The overall point, that the academy hasn’t done enough to make itself relevant to ongoing techno-cultural changes, is right on target. But I think Morozov’s glib dismissal of work in media studies, sociology, anthropology, etc., is unfair to both the main ideas of post-structuralism and the writing skills of the better scholars who do work on technology and culture (Henry Jenkins and Jason Mittell come to mind, but I’m sure there are plenty of others). Lanier’s epithet of “digital Maoism” is crude red-baiting; I’m not sure whether Morozov’s jargon jibe is red-baiting (post-structuralism being the province of the so-called academic left), he genuinely doesn’t think much of how humanists have analyzed the Internet, or he is just being contrary.
Post-structuralism is complicated (and I don’t pretend to be an expert) but what’s relevant in this context, I think, is (as the Wikipedia article obtusely puts it) the idea of “the signifier and signified as inseparable but not united; meaning itself inheres to the play of difference.” Put another way, culture (that is, a work of culture) is valuable in whatever ways culture (that is, a culture, a group of people) values it; what matters is not the work itself (and its inherent or intended meaning) but the relationship between a work an its audience. Related to this is a value judgment about what kinds of culture are better or more worthy of attention: “writerly” works that leave more opportunity for an audience to create its own meanings vs. “readerly” works that are less flexible and open to reinterpretation.

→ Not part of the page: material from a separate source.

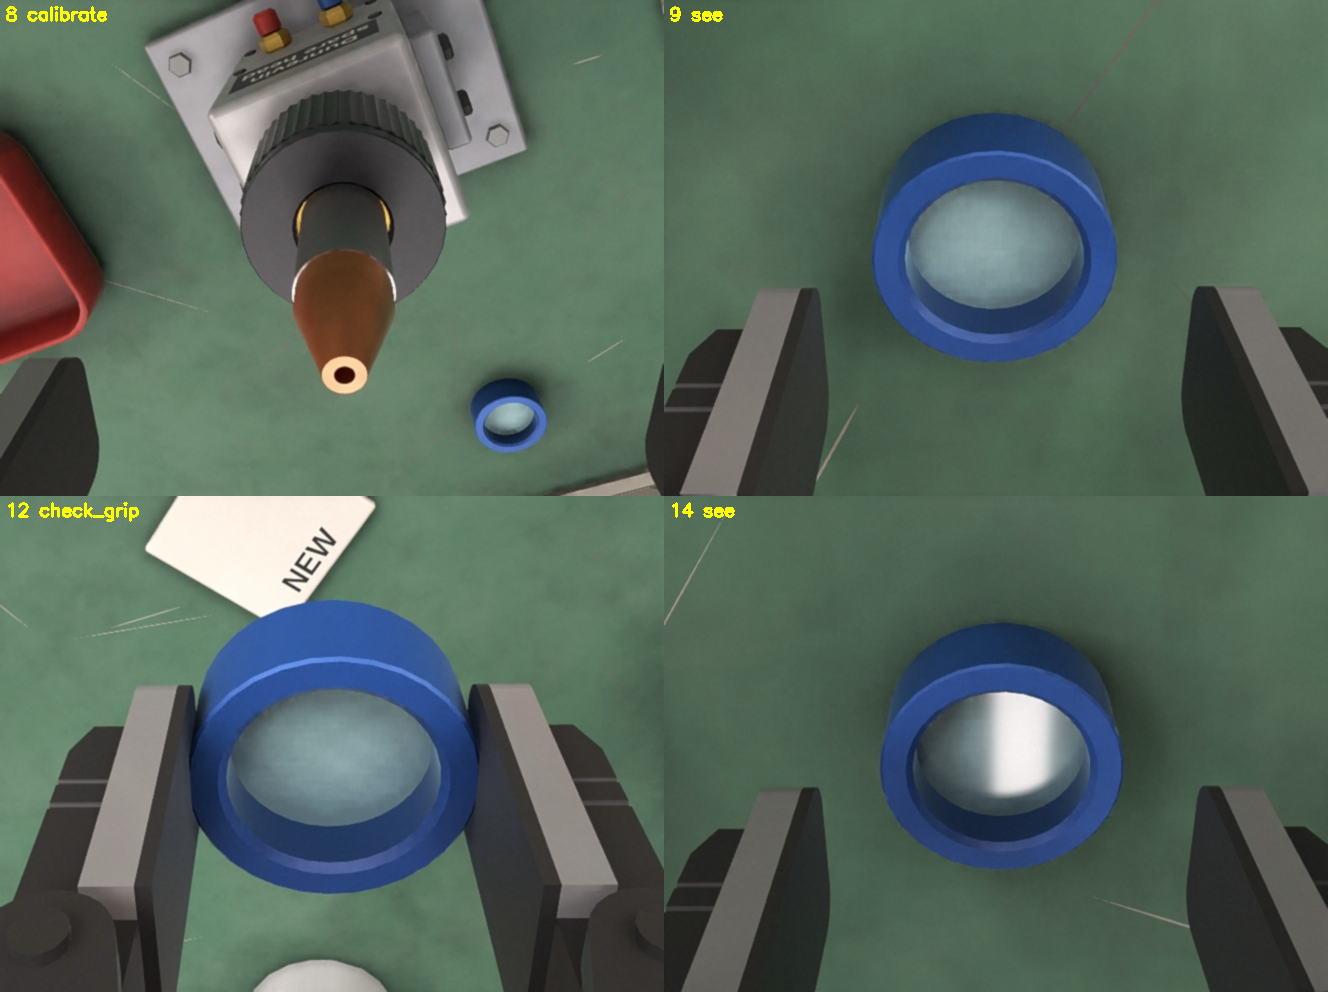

The relevance of these ideas for the Internet’s effects on culture should be obvious: audiences now have ways collaborating in the creation of new meanings and the reinterpretation of cultural works, and can often interact not only with authors work, but with the authors themselves (thereby influencing later works).
So when Lanier sneers at ‘silly videos’ and Morozov complains that Lessig doesn’t address “whether the shift to the remix culture as a primary form of cultural production would be good for society”, I can’t help but see it as the crux of a straw man argument. You would have us give up our current system that creates such wonderful culture (left helpfully unspecified, since there’s no accounting for taste) in exchange for remixed YouTube tripe? But humanists are starting to place more value in the capital intensive products of the culture industry precisely because of the way that audiences can remix them and reuse them and create meanings from them.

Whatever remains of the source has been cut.